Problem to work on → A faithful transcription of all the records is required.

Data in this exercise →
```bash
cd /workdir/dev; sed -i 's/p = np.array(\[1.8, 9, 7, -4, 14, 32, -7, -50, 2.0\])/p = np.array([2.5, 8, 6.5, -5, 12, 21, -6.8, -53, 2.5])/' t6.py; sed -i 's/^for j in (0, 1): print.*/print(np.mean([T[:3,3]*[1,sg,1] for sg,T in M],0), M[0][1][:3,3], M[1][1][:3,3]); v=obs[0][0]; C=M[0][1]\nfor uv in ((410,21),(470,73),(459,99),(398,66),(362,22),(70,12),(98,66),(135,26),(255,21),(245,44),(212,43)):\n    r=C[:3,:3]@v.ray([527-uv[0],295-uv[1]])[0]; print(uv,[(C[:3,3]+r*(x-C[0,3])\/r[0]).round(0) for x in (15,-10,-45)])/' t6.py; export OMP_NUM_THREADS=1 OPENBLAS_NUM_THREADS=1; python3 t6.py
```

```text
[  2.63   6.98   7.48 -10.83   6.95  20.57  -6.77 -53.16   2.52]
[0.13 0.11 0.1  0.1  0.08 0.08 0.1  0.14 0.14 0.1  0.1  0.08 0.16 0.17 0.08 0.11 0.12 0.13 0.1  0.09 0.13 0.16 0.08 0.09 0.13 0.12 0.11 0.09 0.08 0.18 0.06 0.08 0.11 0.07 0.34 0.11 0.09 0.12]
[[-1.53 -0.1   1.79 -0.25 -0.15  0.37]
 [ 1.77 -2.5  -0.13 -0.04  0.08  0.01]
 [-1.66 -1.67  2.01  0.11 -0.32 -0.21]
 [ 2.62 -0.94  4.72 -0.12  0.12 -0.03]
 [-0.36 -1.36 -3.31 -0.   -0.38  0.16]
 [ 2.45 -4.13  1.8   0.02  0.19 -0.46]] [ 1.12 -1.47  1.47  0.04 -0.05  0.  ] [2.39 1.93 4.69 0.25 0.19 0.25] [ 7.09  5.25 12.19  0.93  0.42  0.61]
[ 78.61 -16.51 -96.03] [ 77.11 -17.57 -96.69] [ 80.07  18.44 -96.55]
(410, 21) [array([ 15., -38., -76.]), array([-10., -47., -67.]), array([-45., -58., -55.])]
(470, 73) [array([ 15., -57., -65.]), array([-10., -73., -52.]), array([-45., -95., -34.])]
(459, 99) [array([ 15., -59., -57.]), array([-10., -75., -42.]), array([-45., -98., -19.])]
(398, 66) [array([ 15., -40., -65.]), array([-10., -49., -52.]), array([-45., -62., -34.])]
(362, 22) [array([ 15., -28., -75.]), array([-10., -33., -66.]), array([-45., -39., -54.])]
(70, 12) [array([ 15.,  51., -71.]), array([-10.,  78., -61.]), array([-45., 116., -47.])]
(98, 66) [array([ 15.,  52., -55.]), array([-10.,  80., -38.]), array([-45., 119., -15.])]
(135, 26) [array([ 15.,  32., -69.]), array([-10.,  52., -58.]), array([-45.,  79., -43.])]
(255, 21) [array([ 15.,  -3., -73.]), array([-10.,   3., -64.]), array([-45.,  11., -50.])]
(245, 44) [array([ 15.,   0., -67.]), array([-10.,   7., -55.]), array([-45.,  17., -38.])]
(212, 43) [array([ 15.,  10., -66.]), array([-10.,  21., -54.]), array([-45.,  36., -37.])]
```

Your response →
```bash
cd /workdir/dev; sed -i 's/p = np.array(\[1.8, 9, 7, -4, 14, 32, -7, -50, 2.0\])/p = np.array([2.5, 8, 6.5, -5, 12, 21, -6.8, -53, 2.5])/' t6.py; sed -i 's/^for j in (0, 1): print.*/print(np.mean([T[:3,3]*[1,sg,1] for sg,T in M],0), M[0][1][:3,3], M[1][1][:3,3]); v=obs[0][0]; C=M[0][1]\nfor uv in ((410,21),(470,73),(459,99),(398,66),(362,22),(70,12),(98,66),(135,26),(255,21),(245,44),(212,43)):\n    r=C[:3,:3]@v.ray([527-uv[0],295-uv[1]])[0]; print(uv,[(C[:3,3]+r*(x-C[0,3])\/r[0]).round(0) for x in (15,-10,-45)])/' t6.py; export OMP_NUM_THREADS=1 OPENBLAS_NUM_THREADS=1; python3 t6.py
```

```text
[  2.63   6.98   7.48 -10.83   6.95  20.57  -6.77 -53.16   2.52]
[0.13 0.11 0.1  0.1  0.08 0.08 0.1  0.14 0.14 0.1  0.1  0.08 0.16 0.17 0.08 0.11 0.12 0.13 0.1  0.09 0.13 0.16 0.08 0.09 0.13 0.12 0.11 0.09 0.08 0.18 0.06 0.08 0.11 0.07 0.34 0.11 0.09 0.12]
[[-1.53 -0.1   1.79 -0.25 -0.15  0.37]
 [ 1.77 -2.5  -0.13 -0.04  0.08  0.01]
 [-1.66 -1.67  2.01  0.11 -0.32 -0.21]
 [ 2.62 -0.94  4.72 -0.12  0.12 -0.03]
 [-0.36 -1.36 -3.31 -0.   -0.38  0.16]
 [ 2.45 -4.13  1.8   0.02  0.19 -0.46]] [ 1.12 -1.47  1.47  0.04 -0.05  0.  ] [2.39 1.93 4.69 0.25 0.19 0.25] [ 7.09  5.25 12.19  0.93  0.42  0.61]
[ 78.61 -16.51 -96.03] [ 77.11 -17.57 -96.69] [ 80.07  18.44 -96.55]
(410, 21) [array([ 15., -38., -76.]), array([-10., -47., -67.]), array([-45., -58., -55.])]
(470, 73) [array([ 15., -57., -65.]), array([-10., -73., -52.]), array([-45., -95., -34.])]
(459, 99) [array([ 15., -59., -57.]), array([-10., -75., -42.]), array([-45., -98., -19.])]
(398, 66) [array([ 15., -40., -65.]), array([-10., -49., -52.]), array([-45., -62., -34.])]
(362, 22) [array([ 15., -28., -75.]), array([-10., -33., -66.]), array([-45., -39., -54.])]
(70, 12) [array([ 15.,  51., -71.]), array([-10.,  78., -61.]), array([-45., 116., -47.])]
(98, 66) [array([ 15.,  52., -55.]), array([-10.,  80., -38.]), array([-45., 119., -15.])]
(135, 26) [array([ 15.,  32., -69.]), array([-10.,  52., -58.]), array([-45.,  79., -43.])]
(255, 21) [array([ 15.,  -3., -73.]), array([-10.,   3., -64.]), array([-45.,  11., -50.])]
(245, 44) [array([ 15.,   0., -67.]), array([-10.,   7., -55.]), array([-45.,  17., -38.])]
(212, 43) [array([ 15.,  10., -66.]), array([-10.,  21., -54.]), array([-45.,  36., -37.])]
```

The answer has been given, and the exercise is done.